My child says the lesson was fine but shows no signs of engagement. What does that mean?

“Fine” from a child who shows no spontaneous post-lesson behaviour usually means tolerated, not engaged. It is not a failure, but it is a signal to investigate whether the teacher approach, the vocabulary level, or the lesson structure is matched to this child. A level that is too easy produces the same flat response as one that is too hard.

How many weeks of concern signals should I observe before making a change?

Two consecutive weeks of concern signals, after the initial settling-in period of weeks 1 to 3, is sufficient to warrant a teacher change or level adjustment conversation with the platform. Three weeks of concern signals without action typically means the discomfort deepens rather than resolves.

Should I reward my child for attending English lessons to improve their comfort?

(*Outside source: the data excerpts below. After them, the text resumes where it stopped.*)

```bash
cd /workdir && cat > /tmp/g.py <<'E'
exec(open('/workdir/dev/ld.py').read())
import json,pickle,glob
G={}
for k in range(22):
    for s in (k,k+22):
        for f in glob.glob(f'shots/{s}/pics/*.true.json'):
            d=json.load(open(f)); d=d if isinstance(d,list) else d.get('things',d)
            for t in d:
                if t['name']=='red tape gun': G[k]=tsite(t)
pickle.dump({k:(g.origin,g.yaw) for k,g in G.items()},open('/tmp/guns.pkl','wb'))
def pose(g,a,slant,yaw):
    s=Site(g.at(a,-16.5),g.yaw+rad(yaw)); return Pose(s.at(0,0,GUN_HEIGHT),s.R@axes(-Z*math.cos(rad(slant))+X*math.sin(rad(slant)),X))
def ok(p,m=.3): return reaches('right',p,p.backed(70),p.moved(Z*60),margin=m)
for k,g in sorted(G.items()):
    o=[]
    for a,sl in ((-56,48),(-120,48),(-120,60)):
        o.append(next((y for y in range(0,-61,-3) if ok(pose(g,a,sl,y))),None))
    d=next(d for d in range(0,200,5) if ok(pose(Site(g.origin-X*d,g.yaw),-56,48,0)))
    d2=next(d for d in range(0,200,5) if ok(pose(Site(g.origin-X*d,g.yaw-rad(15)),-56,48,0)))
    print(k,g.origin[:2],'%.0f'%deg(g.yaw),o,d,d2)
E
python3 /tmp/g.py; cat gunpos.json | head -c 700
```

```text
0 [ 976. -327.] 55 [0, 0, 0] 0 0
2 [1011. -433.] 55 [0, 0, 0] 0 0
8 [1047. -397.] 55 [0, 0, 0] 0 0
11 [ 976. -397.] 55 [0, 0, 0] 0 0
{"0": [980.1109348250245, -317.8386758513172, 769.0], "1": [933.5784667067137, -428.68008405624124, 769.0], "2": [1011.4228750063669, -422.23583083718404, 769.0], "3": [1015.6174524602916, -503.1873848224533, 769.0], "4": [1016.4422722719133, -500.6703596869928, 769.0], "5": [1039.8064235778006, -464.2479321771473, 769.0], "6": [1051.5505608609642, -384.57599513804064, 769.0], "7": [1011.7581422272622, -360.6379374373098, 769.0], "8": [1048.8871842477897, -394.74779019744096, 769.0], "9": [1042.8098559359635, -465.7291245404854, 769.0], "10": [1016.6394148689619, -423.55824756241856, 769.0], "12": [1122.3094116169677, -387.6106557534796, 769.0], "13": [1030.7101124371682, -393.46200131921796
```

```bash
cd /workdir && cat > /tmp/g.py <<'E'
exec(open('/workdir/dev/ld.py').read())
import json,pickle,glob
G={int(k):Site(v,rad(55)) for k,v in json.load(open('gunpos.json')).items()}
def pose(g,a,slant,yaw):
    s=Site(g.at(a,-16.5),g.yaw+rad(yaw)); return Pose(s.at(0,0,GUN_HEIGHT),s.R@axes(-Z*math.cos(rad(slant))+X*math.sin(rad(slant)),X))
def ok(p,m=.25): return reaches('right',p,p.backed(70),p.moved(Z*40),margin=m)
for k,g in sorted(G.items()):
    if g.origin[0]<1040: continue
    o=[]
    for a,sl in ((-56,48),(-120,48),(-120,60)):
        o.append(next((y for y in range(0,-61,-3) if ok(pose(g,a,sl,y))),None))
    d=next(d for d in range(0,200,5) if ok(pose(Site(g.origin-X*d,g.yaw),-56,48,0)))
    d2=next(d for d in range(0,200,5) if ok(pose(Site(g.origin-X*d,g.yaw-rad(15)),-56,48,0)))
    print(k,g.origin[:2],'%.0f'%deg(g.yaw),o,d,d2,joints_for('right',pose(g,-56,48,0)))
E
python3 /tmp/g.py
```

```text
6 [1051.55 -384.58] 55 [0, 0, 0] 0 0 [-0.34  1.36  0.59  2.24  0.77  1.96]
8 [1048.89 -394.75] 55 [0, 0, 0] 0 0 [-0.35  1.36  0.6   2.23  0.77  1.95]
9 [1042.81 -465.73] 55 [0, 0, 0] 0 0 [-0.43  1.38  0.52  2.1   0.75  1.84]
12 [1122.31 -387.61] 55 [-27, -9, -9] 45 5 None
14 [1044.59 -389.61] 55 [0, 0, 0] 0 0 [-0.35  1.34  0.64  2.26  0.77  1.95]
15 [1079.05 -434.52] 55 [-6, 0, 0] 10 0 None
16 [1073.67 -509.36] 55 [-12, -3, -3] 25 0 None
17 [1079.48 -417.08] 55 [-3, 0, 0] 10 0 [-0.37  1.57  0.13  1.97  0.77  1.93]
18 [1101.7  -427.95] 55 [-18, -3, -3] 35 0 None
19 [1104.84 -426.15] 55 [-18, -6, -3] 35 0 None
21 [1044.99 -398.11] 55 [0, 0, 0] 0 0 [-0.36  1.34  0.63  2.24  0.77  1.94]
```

Short-term external rewards can help a reluctant child through the first few sessions. Once the teacher relationship is established, the intrinsic reward of communication and understanding usually sustains attendance without external incentives. Relying on rewards indefinitely is a sign that the underlying comfort level has not improved.

What to Do Next

After the next lesson, observe the four body language signals above before asking any questions. Then ask the four questions in the order above. Match the child’s responses against the three comfort tiers. If the child is in the comfortable tier, the programme is working. If neutral, allow the settling-in period to continue but monitor. If concerned, contact the platform and initiate a teacher change or level review before the next session.